DESCOUDRELLES est de passage à Saint-Martin en juin 1764, puis il semble y être installé avant octobre lorsqu’il envoie un compte rendu descriptif des deux îles. Concernant Saint-Barth, il indique qu’il y a soixante hommes en état de porter les armes « les habitants de cette île sont les mêmes qui y étaient avant la guerre, et toutes les familles originaires du même lieu ». Dans un autre courrier portant la même date mais parlant de Saint-Martin « Il ne m’est venu jusqu’à présent que très peu de Français ».  

Dans un courrier de 1765, il est dit que « tous les habitants sont originaires de l’île, excepté Louis de LISLE et Joseph ROUSTAN, nés à Marseille et mariés à Saint-Barthélemy ».

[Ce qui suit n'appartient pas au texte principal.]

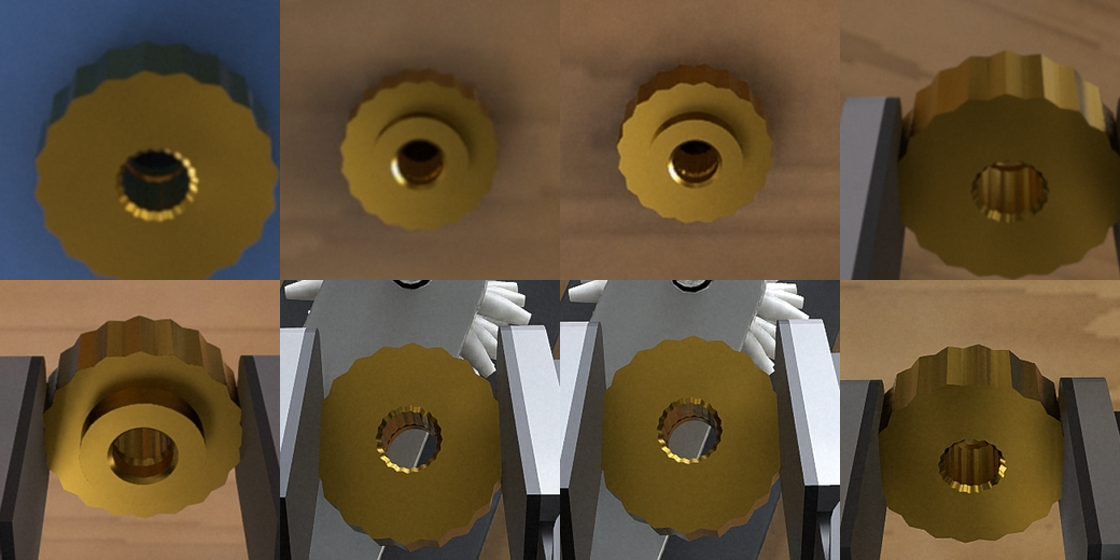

Le Gouverneur de la Guadeloupe, dans un courrier envoyé en France en aout 1766 et en parlant de DESCOUDRELLES « qui y commande ces deux îles presque désertes à son arrivée, commencent à donner l’espérance d’une population nombreuse » et « qui y a fait revenir les anciens colons et y en a attiré beaucoup de nouveaux ».

Pour Saint-Barthélemy, malheureusement, les retours des anciens colons et les arrivées des nouveaux ne sont pas documentés. Impossible de savoir qui revient quand, et pourquoi on s’installe dans ce quartier plutôt qu’un autre. Parfois, on a de la chance, et, au détour d’un registre, apparaît un document qui a survécu lorsque les autres ont disparu.

En arrivant à Saint-Barth, comme il l’avait annoncé, DESCOUDRELLE distribue des concessions. Sans doute à ceux des anciens habitants qui n’ont pas de documents pour revendiquer la terre qu’ils avaient avant leur départ, à ceux aussi qui n’en avaient pas.

Le 14 octobre 1786, au Carénage, le Baron RAYALIN enregistre et confirme « la concession accordée par Monsieur DESCOUDRELLES en date du 5 aout 1767 en faveur de Jean Baptiste BORNICHE ». Il poursuit « en conséquence, nous confirmons cette ancienne concession en faveur de la Dame VITTET, veuve du dit Jean Baptiste BORNICHE, et lui avons donné une concession d’un terrain situé à l’Anse de Saint-Jean, borné dans le Nord par le Chemin de François GRÉAUX jusqu’au préteau à un arbre marqué B, dans l’Est, suivant le préteau jusqu’au bas d’une ancienne batterie où était en place un canon, et, par le Sud, par Charles VANTRE, et dans le Nord-Ouest, par le Grand Chemin, distance de cent pieds Français, et duquel terrain, la dite dame, veuve BORNICHE jouira paisiblement et tranquillement comme d’un bien à elle appartenant ».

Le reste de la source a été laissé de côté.